Repeating the blissfully perfect, pure ode to pleasure that is Magic Mike XXL would be a fool’s errand, so nearly a decade later––with Steven Soderbergh back in the director’s chair–cinema’s finest stripper-verse is closing out on a more gentle, familiar, innocuous note. Hewing, unexpectedly, closer to a family film at its heart, Magic Mike’s Last Dance offers a more generalized message of the power of dance to engender community. This reliance on plot––and specifically this plot––rings a touch disappointing when considering the franchise’s bolder peaks.
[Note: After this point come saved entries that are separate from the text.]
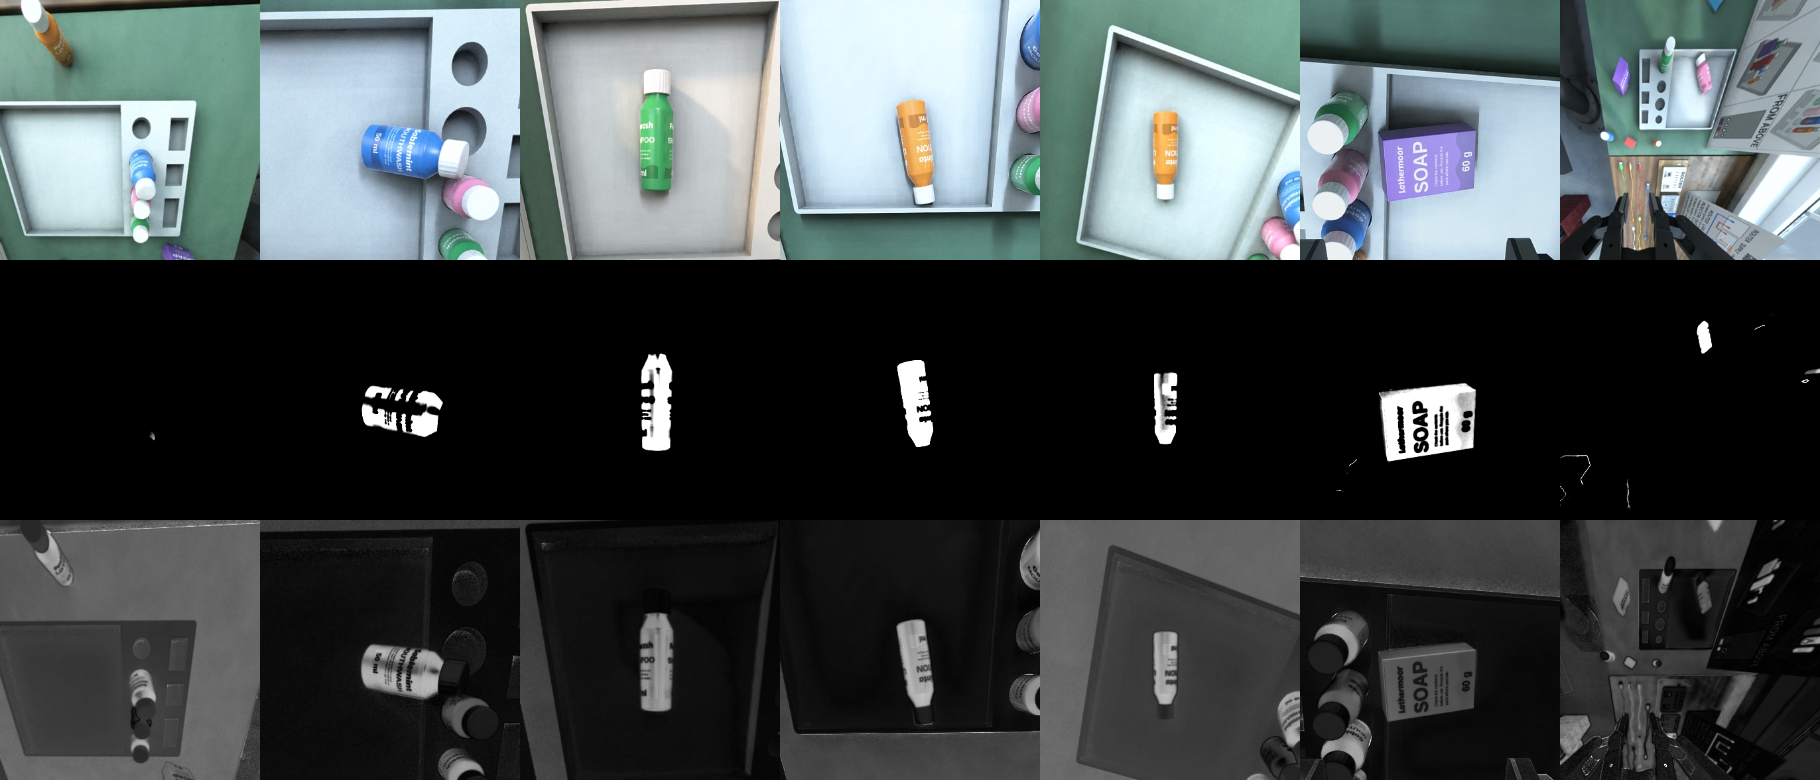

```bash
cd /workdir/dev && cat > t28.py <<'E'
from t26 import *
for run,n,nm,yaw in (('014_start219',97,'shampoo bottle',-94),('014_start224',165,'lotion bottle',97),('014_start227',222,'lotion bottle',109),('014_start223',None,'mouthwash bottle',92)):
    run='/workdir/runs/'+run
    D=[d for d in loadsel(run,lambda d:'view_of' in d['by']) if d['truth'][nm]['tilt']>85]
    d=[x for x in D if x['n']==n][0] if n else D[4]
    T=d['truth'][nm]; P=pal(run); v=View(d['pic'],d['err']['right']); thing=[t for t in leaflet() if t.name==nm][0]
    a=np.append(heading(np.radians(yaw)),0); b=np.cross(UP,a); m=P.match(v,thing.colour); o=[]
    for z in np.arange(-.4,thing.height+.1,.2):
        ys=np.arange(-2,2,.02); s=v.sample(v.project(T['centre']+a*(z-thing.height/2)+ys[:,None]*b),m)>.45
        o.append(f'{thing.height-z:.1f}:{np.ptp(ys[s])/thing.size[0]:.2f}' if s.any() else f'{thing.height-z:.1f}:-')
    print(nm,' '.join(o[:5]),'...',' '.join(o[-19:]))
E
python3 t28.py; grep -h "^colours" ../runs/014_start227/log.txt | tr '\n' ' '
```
But thanks to a couple of memorable set-pieces, this final outing is still sexier than anything the likes of 50 Shades of Grey or Sam Levinson could ever dream up.
Slipping back into (and out of) the comfortable fits of his most beloved character, Channing Tatum’s Mike Lane is in a rut. He has yet to find the love of his life and his furniture business is no more after economic downturn caused by the pandemic. Soderbergh once again weaves in the present to strong effect, a year after delivering the ultimate thriller for our times with Kimi. His entrepreneurial spirit punctured, Mike is working a dead-end bartending gig that, at the very least, gives him face time with some high-level clientele. The latest to utilize his services is Maxandra Mendoza (Salma Hayek Pinault), who is throwing a fundraiser in her Florida home while dealing with a divorce from her British media mogul husband. After overhearing about Magic Mike’s past life and unique therapeutic powers via the art of stripping, she asks him for one last dance. He succumbs, and the euphoric pleasures lead to her next great idea: ask him to liven up a theater she owns with an ultimate one-night-only performance.
Taking the conventional form of a location-hopping sequel––albeit one where the location itself isn’t very utilized––everyone packs up to head to the rainy streets of London where we get to learn more about Mendoza’s family life. This includes her adopted daughter Zadie (Jemelia George), also acting as the film’s preternaturally observant narrator, and Victor (Ayub Khan Din), their chauffeur, butler and more-or-less father figure for the last eighteen years. With the assertive Mendoza by his side as producer, the newly crowned theater director Lane puts the pieces of the show together. They assemble the Avengers of strippers, hailing from Italy to their local street performers, while reimagining the theater’s dusty, antiquated, chauvinistic period piece as the ultimate stripping experience all in service of celebrating female empowerment by making dreams come true. Following up a film that can best be described as a pure hangout movie about the power of friendship and the importance of satisfaction through sexual desire, writer Reid Carolin’s script starts to feel regressively plot-driven as we hit each expected beat, including a few snags in their plan that feel more than forced. The tenets of MMXXL’s iconic Joe Manganiello convenience store scene is even repeated to bewilderingly lackluster ends.
Even if much of the middle feels like a humdrum ticking of the boxes, the legendary Peter Andrews and choreographers Alison Faulk and Luke Broadlick know how to pull off what the franchise does best, bookending the film with two of the franchise’s finest stripping sequences. The romantic thread between Tatum and Hayek Pinault may never convince beyond its physical pull, but their early connection sparked by that first dance––their bodies melding together, the camera tilting to fully maximize every inch of their spectacularly sensual physicality––is a beauty to behold. The finale, undermined only by over-cutting to feign an emotional climax, possesses a rain-soaked feat of carnal pleasure that would make Adrian Lyne smile forty years on from Flashdance.
As for the rest of the cast, a set of all-too-brief, buffering cameos from some familiar faces only makes the contrast of the lack of personality in Last Dance all the more apparent. With our two leads doing the bulk of the heavy lifting, this new cadre of dancers aren’t given an ounce of character, aside from the play’s lead (Juliette Motamed), who is equally fed up with its sexist viewpoint and stays onboard for this new iteration. As Mike contemplates his life as a stranger in a strange land, there is an emptiness to his journeys here that zaps the film of the breezy charisma the first two films were built on.
Throughout the franchise, not to mention some of his other work, Soderbergh can often use a narrative hook as window dressing for other interests; this outing is no different. With Mike moving into Mendoza’s home, the film turns into a family dramedy in spurts, as she poorly attempts to foster a relationship with her daughter. This goal blinds any sort of empathy for Victor, who has witnessed every moment of their lives for two decades. Inviting a few tender moments, it’s peculiar territory that’s not mishandled but more at odds with the rest of the film (and previous entries), particularly when it leads to attempted comedy in the finale.
As a sendoff for Magic Mike, Soderbergh packs in enough greatest hits not to botch the landing, but after one watch it wouldn’t be surprising if the first two installments are on a heavier rotation. Magic Mike’s Last Dance has an ample dose of humor, heart, and chiseled abs, but one wishes the trilogy capper felt more than perfunctory.
Magic Mike’s Last Dance opens in theaters on February 10.